Pós-doutor em Direito pela Universidade de Lisboa e doutor em Direito pela Universidad de Salamanca, Università degli Studi di Pavia e Pontifícia Universidade Católica do Rio Grande do Sul, Thamay também é mestre em Direito pela Unisinos e pela PUC Minas. É professor titular do programa de graduação e pós-graduação da Faculdade Autônoma de Direito (Fadisp) e professor da PUC de São Paulo, além de atuar como árbitro, consultor jurídico e parecerista.

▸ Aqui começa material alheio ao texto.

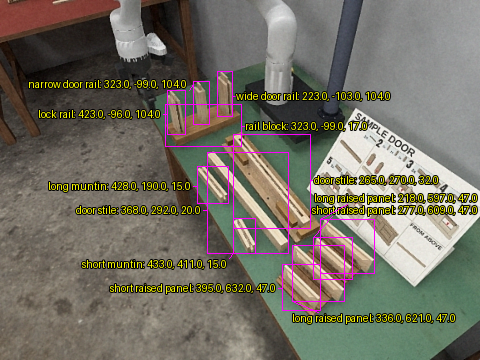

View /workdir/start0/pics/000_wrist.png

Na entrevista, o professor Thamay abordou diversos assuntos, com enfoque na jurisdição constitucional efetiva. “Nós percebemos que o Brasil, de um tempo para cá, naturalmente estruturou um movimento de abstrativização do controle difuso, ou seja, a ideia da concentração do controle concreto. E, da mesma forma, da concretude do controle concentrado. Esta simbiose entre o controle difuso e abstrato, que mescla estruturas de jurisdição que até então são absolutamente distintas, mostra que o nosso país está realmente preocupado em buscar uma jurisdição constitucional de efetividade. Se ela realmente acontecerá ou não, isso é uma outra etapa desta evolução sistêmica que nós estamos vivendo”, afirmou o entrevistado.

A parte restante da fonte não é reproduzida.